“Ghost Tweeting” might just be all the rage for writers

Ever wondered, “Gee, I wish I could Tweet for a living,” as you daydream in Raymond’s class? Better question, have you used the word “Gee” since the 1990’s?

Well, consider this. As companies grow their brand into new media they need someone in charge to represent them on spaces like Twitter. With only 140 characters, one person is responsible for promoting contests and events, reaching customers, increasing exposure and representing the image and mission of a company can be difficult and requires conciseness. Furthermore, it requires someone to represent the faces of up to hundreds of employees in limited space.

Perhaps you have a Twitter and follow President Obama, Oprah or Justin Timberlake.

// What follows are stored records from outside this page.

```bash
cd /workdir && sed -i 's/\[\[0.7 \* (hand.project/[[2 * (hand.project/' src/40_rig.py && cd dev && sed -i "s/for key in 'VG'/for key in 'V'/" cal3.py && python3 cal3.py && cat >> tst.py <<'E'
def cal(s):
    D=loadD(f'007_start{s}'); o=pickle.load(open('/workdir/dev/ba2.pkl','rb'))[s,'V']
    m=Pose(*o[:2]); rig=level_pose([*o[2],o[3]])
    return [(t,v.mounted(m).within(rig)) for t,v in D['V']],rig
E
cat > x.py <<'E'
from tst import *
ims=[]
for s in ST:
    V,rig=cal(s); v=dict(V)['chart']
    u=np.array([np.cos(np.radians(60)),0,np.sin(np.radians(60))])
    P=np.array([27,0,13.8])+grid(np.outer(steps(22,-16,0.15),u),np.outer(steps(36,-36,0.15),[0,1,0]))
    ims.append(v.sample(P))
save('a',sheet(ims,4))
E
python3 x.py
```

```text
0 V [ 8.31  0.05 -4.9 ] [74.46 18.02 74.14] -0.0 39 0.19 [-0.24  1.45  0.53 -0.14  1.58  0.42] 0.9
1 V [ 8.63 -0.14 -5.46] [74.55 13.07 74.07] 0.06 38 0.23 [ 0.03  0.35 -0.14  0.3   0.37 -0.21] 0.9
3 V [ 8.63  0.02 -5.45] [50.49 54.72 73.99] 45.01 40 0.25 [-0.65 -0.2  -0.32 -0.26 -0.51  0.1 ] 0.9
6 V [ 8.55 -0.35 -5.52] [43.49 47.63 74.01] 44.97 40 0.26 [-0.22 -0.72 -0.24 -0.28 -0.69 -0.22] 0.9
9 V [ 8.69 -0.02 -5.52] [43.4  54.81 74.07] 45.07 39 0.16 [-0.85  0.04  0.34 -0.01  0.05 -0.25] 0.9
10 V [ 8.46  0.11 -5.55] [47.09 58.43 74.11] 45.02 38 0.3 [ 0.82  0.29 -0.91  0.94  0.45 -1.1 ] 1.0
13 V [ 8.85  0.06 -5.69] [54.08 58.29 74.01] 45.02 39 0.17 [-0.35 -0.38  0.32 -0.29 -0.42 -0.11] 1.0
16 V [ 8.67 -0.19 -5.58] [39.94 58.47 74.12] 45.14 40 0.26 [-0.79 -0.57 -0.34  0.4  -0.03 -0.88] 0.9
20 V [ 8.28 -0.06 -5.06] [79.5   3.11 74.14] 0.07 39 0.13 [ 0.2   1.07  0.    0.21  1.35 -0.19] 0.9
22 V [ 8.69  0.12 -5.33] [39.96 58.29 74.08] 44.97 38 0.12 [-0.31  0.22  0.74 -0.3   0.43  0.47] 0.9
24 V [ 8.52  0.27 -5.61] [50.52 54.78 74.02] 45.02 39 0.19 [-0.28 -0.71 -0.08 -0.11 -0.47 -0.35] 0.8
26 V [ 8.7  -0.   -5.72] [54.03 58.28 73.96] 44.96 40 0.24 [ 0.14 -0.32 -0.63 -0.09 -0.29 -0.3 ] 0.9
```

They too also have someone tweeting for them.

If you’re curious as to who runs these pages, I would direct you towards this page, which has forty of world’s biggest companies and the people that run their Twitter.

Now, Ghost Tweeting or working as a Twitter Butler have taken professional writing to a new level.

Now, emerging writers  like us can act as the voice for someone else through social media for a living. The reality is that constructing an organized thought still takes time an energy that some celebrities may not have or companies may have allocated elsewhere. But how do you write in someone else’s voice?

Whoever is in charge of the Los Angeles Kings (NHL team in L.A.!?!?) twitter page  made a name for him or herself over the summer when they made their Stanley Cup run. Now they maintain a voice as one of the ost humorous pages in the professional sports world.

And how much schooling is required to become a “Twitter Butler” in the first place? What constitues a strong Tweet?

One thought to ““Ghost Tweeting” might just be all the rage for writers”

  1. I would guess that about 80% of the words I read every day come from Twitter or some other medium in which the number of characters per post is limited…it really does seem like this is the direction that popular writing is heading these days. While these posts are definitely non-traditional types of writing, I don’t think that makes them any worse than other forms; in fact, it probably takes a lot of skill to master the ability to convey a message and express a tone in 140 characters or less.

    In the case of a “Twitter Butler”, these skills might better be developed through classes in communication or psychology–a good Butler will know exactly what his audience wants and be able to “hook” them with a single sentence, just as we were taught when first learning about the 5-paragraph essay. The only difference is that we were also required to follow that hook with a full, multi-page essay; Twitter Butlers, on the other hand, are able to focus all of their resources on getting their readers hooked on a single sentence. In this sense, I don’t think that a strong writing background is a prerequisite for someone who writes for a living. As long as they can convey the essential content in an (incredibly) concise manner and add some kind of personal tone directed towards pleasing the target audience (the truly important part for ensnaring a reader in the mess of social media), they should be able to experience success a Twitter Butler.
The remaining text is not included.